Is any closed, orientable 3-manifold $M\neq S^1\times S^2$ admitting a co-orientable taut foliation irreducible?

Question

I have seen the following statement in three places: David Gabai's paper Foliations and the topology of 3-manifolds (in the introduction, for Reebless foliations so slightly more general) and Danny Calegri's book Foliations and the Geometry of 3-Manifolds (page 166, Historical Remark) and Mehdi Yazdi's notes Foliations and Three-Dimensional Manifolds:

Theorem:

Let $ M\neq S^1 \times S^2 $ be a closed, orientable 3-manifold that admits a co-orientable taut foliation. Then $ M $ is irreducible.

However, I believe this statement to be incorrect. The manifold $ S^1\times S^2 $ finitely covers $ \mathbb{R}P^3 \# \mathbb{R}P^3 $ (see the first answer to this question), and since $ S^1\times S^2 $ admits a co-orientable taut foliation, this foliation descends to a co-orientable taut foliation on $ \mathbb{R}P^3 \# \mathbb{R}P^3 $ via the covering map. But $ \mathbb{R}P^3 \# \mathbb{R}P^3 $ is clearly not irreducible, contradicting the theorem.

My Question:

1. Is this theorem actually true, and if so, why is $ \mathbb{R}P^3 \# \mathbb{R}P^3$ not a counterexample as I've argued?

I suspect that the inherited taut foliation on $ \mathbb{R}P^3 \# \mathbb{R}P^3 $ is not co-orientable. However I struggle to see why.

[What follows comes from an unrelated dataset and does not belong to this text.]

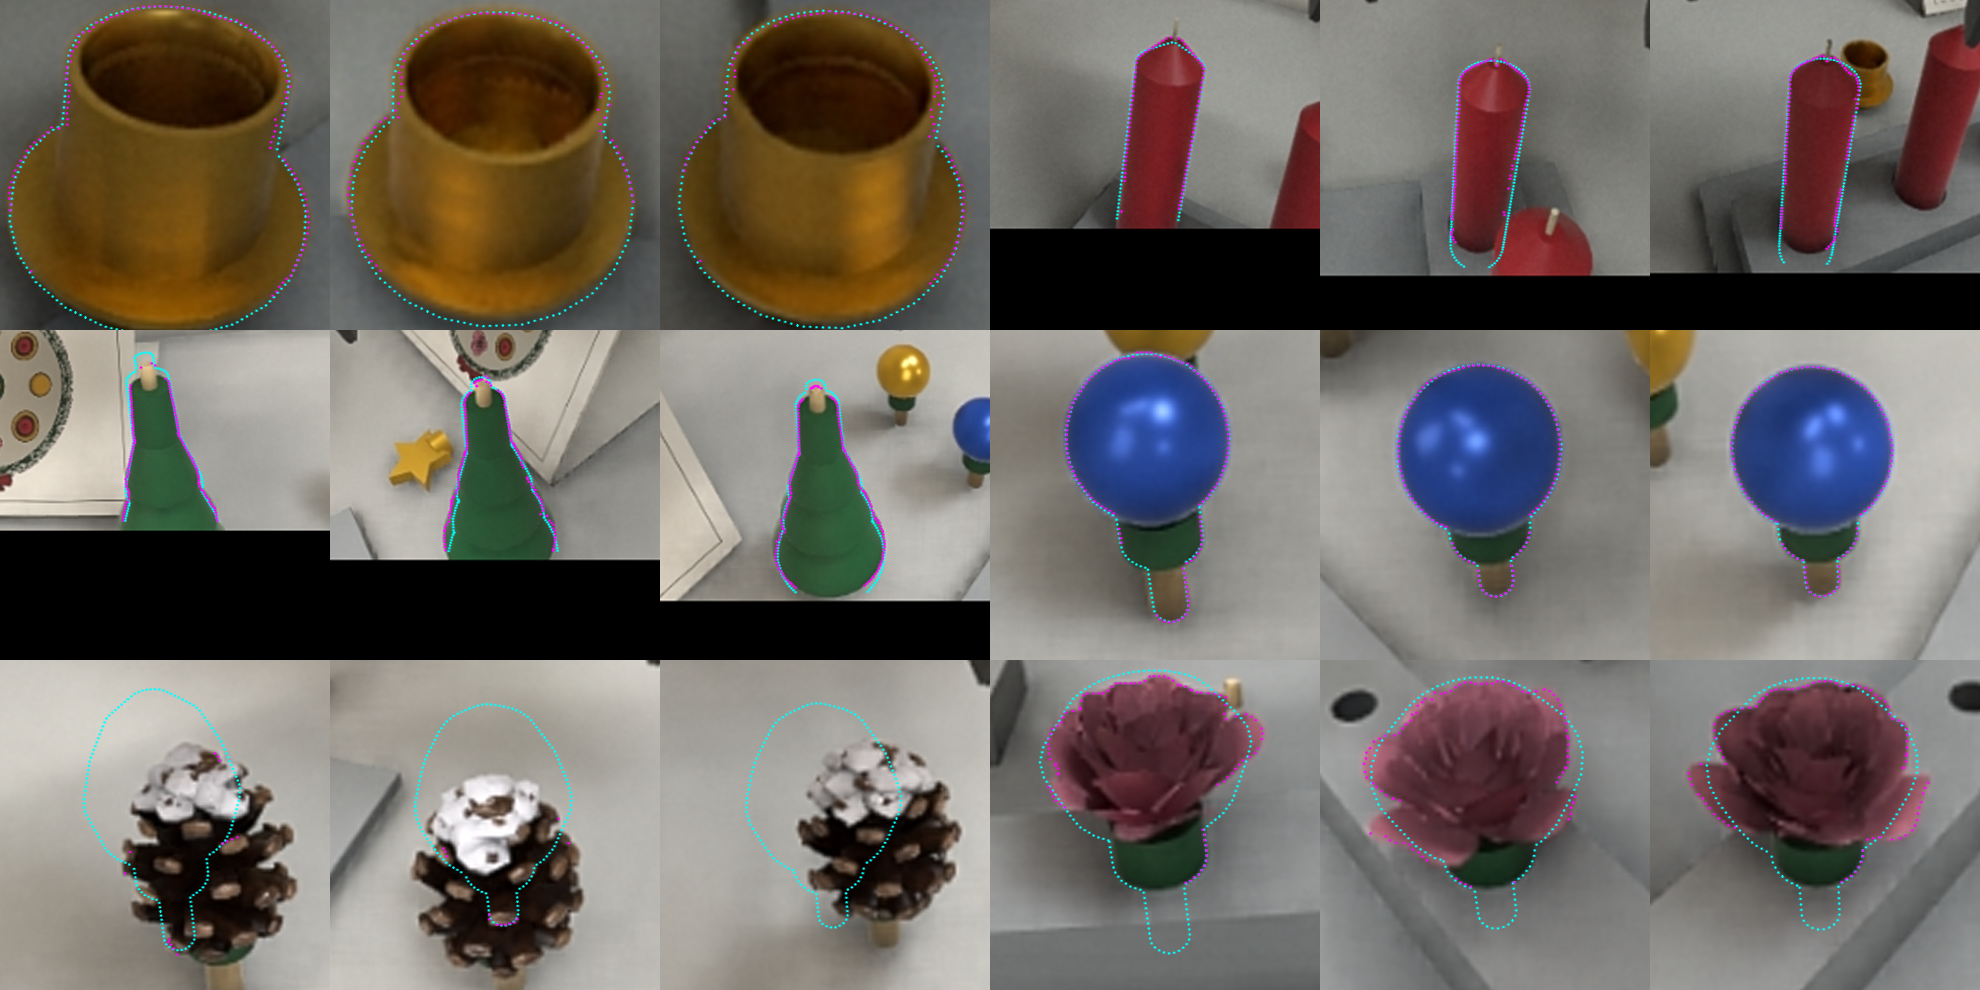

I have also seen the same theorem (Theorem 4.35 in here for example), but instead of stating $M \neq S^1 \times S^2$, it is stated that $M$ is not finitely covered by $S^1 \times S^2$. This makes me tend to think that the statement might be wrong after all.

Thank you for your help.

Answer 1

You are making two mistakes in your argument:

1. If $(M,F)$ is an manifold $M$ equipped with a foliation $F$ and $p: M\to N$ is a 2-fold covering map, then $p$ maps $F$ to a foliation $p(F)$ on $N$. For this to be true you want the group $G$ of covering transformation to preserve the foliation $F$, i.e. map leaves to leaves.

2. If $F$ is a cooriented foliation, then (assuming that $p(F)$ is a foliation) $p(F)$ is also cooriented. This is similar to assuming that if $M$ is an orientable manifold, then every manifold covered by $M$ will be also orientable. For coorientability of $p(F)$ to hold, you want $G$ to preserve the coorientation of $F$.

Now, consider the specific example, $M=S^2\times S^1$ with foliation $F$ whose leaves are spheres $S^2\times \{z\}$, $z\in S^1$. I will regard $M$ as the quotient space of $S^2\times [-\pi, \pi]$, where $(\mathbf x,\pi)\sim (\mathbf x,-\pi)$, $\mathbf x\in S^2$. Consider the following involution $\tau$ of $S^2\times [-\pi, \pi]$: $$ \tau(\mathbf x,t)= (-\mathbf x, -t). $$ Then $\tau$ preserves the equivalence relation and, hence, descends to an involution $\sigma$ of $M$. It's easy to see that $\sigma$ is fixed-point free and preserves exactly two leaves of the foliation $F$: One (let's call it $\Sigma_0$) corresponding to $S^2\times \{0\}\subset S^2\times [-\pi, \pi]$ and one (denoted $\Sigma_1$) corresponding to $S^2\times \{\pm \pi\}\subset S^2\times [-\pi, \pi]$. The quotient $N=p(M)$ of $M$ by the group $G$ generated by $\sigma$ is $P^3\# P^3$: A separating sphere in the connected sum will be the projection of the spheres $S^2\times \{\pm \pi/2\}$. The involution $\sigma$ clearly preserves the foliation $F$ of $M$, hence, $p(F)$ is again a foliation of $N$. Generic leaves of the foliation $p(F)$ will be spheres, with two exceptions: The projections $p(\Sigma_0), p(\Sigma_1)$, which will be projective planes. These will be the leaves along which $p(F)$ does not admit a coorientation. (This is a good exercise to work out.)